БАГАЖ
МОЛЧИ, ДУРА!
Гусев дослушал моё выступление по теории не помню чего – он преподавал нам всё – увидел в моей зачётке фамилию Черникова и поднял глаза.
– Это – ваша фамилия?
– Моя фамилия.
– Сколько вам лет?
– Семнадцать.
– Понятно. Детский лепет. Ну-ну. Идите. Пять.
Иду. Пять. Диалог сочный, однако непонятный. Внимание профессора привлекла моя фамилия – почему?
В учебной части мне рассказали, что двумя курсами раньше была другая Черникова. Она влюбилась в Гусева. Она прибегала на его лекции раньше всех, садилась в первый ряд – а все утекали на задние, поскольку Гусев громогласен, – и начиналось.
– Жизнь, ритм, стих…
– Я вас люблю, Владимир Иванович!
– Жизнь, ритм, стих… Молчи, дура! Жизнь, ритм, стих…
Девица звонила ему по ночам и пыталась приехать, чтобы всё объяснить. Он пять лет, можно сказать, скрывался – при его-то женолюбии, популярности, буйном темпераменте. Бывает.
Она получила-таки диплом, профессор выдохнул, и тут появляюсь я. С фамилией, от которой у него судороги. Впереди пять лет.
Кротостью и многочисленными романами вне гусевского окоёма я кое-как убедила профессора, что я не та Черникова, я эта, и он даже рецензентом был у меня на дипломе, хвалил. А лет через двадцать, поднимая рюмку за мой роман «Вишнёвый луч» и хваля его, Гусев покосился на лицо, сопроводившее меня к месту выпивона, а у лица фамилия была Черников и тоже однофамилец, во что и на трезвую голову поверить было трудно, и нам пришлось достать паспорта, – профессор шёпотом переспросил, точно ли у меня нет связи с той Черниковой.
Годы, понимаете, шли, но ужас Гусева закаменел, и мне наконец показалось, что разобраться уже пора. Черникова. Фамилия как фамилия. По версии британских учёных, она происходит, как положено русской фамилии, от профессии. Горшки ваяет – Гончаров. Чернит серебро – черник. И род его, прихватив отеческие «овы», влачится или мчится ab ovo – как повезёт – не ведая стыда. Иные – прихлёбывают драгоценные вина, которым черёд.

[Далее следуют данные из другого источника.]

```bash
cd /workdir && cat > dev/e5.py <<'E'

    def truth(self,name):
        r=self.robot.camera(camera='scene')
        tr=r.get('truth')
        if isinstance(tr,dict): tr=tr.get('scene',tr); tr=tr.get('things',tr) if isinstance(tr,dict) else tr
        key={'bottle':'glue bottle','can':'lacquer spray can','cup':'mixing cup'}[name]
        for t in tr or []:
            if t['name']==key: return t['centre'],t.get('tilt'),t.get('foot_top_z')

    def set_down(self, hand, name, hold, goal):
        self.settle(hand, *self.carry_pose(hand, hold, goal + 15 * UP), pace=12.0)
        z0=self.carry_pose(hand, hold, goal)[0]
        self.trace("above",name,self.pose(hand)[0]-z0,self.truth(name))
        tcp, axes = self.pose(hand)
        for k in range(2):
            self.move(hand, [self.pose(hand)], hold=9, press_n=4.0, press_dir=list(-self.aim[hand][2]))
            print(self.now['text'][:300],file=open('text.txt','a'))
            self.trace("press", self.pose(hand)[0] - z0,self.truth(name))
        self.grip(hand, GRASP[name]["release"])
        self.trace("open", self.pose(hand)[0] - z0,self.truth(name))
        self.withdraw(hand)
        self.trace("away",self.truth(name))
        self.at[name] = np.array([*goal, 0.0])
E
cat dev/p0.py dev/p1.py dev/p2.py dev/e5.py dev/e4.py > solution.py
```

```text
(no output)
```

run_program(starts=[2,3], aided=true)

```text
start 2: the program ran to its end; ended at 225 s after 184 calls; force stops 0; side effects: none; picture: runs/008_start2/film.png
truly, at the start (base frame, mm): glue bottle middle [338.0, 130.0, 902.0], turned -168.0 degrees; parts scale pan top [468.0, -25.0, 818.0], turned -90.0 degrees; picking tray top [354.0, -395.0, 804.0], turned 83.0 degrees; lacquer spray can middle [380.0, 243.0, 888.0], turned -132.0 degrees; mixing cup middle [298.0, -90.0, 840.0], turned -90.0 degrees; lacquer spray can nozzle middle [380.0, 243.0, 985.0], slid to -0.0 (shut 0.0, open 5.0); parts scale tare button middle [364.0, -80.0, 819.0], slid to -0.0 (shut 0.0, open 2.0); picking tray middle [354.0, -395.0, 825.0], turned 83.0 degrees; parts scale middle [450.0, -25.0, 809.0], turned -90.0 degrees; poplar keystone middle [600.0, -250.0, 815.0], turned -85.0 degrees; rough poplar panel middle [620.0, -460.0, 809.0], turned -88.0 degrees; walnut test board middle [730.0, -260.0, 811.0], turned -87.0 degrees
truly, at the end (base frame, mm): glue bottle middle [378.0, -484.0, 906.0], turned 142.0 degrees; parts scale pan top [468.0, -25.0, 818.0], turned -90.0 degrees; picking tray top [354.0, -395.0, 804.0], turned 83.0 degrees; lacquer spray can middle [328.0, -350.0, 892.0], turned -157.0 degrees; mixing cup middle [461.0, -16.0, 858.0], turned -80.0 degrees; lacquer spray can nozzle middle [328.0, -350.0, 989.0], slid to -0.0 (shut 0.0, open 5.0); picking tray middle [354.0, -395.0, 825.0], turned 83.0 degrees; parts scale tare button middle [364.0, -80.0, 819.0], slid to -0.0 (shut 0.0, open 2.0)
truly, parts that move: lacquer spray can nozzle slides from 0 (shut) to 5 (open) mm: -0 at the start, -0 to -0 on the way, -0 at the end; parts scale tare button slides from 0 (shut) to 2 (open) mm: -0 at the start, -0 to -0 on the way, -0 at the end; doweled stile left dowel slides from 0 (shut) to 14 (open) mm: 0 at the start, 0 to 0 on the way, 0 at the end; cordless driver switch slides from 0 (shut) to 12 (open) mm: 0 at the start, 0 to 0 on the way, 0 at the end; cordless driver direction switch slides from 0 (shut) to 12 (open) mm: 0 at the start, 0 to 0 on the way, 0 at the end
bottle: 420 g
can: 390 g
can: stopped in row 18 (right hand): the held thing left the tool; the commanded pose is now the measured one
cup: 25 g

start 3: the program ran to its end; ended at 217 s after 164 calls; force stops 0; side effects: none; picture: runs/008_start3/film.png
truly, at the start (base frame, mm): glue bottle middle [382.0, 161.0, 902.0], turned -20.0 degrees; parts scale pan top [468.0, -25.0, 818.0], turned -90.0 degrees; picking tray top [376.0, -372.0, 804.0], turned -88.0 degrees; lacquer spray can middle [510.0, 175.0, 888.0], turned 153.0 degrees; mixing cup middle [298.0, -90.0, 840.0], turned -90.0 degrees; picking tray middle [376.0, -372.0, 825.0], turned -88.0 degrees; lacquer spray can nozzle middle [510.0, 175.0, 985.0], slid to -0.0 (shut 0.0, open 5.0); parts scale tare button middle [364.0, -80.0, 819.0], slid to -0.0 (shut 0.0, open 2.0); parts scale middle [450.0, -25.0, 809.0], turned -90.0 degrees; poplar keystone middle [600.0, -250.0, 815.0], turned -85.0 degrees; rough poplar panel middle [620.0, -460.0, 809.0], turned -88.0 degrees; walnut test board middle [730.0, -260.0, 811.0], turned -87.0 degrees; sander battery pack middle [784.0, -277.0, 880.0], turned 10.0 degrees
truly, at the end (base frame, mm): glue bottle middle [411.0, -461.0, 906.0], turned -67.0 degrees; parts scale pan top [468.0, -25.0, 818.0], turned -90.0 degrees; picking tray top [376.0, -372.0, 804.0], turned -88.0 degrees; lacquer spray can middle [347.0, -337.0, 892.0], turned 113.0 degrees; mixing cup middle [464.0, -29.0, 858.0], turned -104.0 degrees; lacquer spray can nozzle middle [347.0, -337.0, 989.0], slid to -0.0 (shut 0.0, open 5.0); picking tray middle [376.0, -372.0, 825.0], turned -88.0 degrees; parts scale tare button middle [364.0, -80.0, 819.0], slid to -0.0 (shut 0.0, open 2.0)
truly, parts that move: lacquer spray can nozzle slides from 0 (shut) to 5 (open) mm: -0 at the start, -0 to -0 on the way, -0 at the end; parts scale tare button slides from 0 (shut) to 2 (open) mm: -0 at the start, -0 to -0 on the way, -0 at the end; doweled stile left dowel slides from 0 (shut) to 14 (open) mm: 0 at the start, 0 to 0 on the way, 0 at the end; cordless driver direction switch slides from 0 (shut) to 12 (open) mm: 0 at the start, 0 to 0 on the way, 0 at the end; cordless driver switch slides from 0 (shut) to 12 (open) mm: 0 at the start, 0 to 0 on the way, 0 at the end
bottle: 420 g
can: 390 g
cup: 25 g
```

Что-то я упускаю. Может быть, всё-таки сообщение? Упомянутый выше роман вообще-то весь о сообщениях. О расплате за обход правил чтения, об опасном своеволии гения, о тексте личного бытия, ибо он в значительной дозе, а у талантов– стократ превышающей болевой порог, –предписан. Я и сегодня примерно так думаю, но по глупости не просчитав навязчивую фамильную историю, я упустила много лет и впустую пролила реки горьких слёз, а могла бы не лить горькую, не пить горькую, не штурмовать московские реанимации.Неслыханная простота: «Черникова? – Да. – Молчи, дура!»
Историю как заклинило, и позавчера опять: пытаюсь выслать бело-розовой, милой, как училка с ватрушками для двоечников, – литературному критику by position – книгу почитать, а классная дама ещё не умеет ровным голосом Анненского вежливо отбривать «я, голубушка, теперь читаю книги только за деньги», посему пишет она мне чистую правду, что жестоко занята и вся по уши в обязательствах. Но я-то знаю теперь, что щебет её existance – припев, а куплет ей неведом, ей, ниточке, ей, волоконцу чужого полотна, textus есть ткань,– и даже если она не пьёт, ей уже налили рюмку, см. выше какую. Е-е-ей, эгей! Пошла-а-а-а!
Спасибо, профессор; только полной идиотке нужно целых сорок лет, чтобы декодировать message, яснее которого нет: «Черникова? – Да. – Молчи, дура!»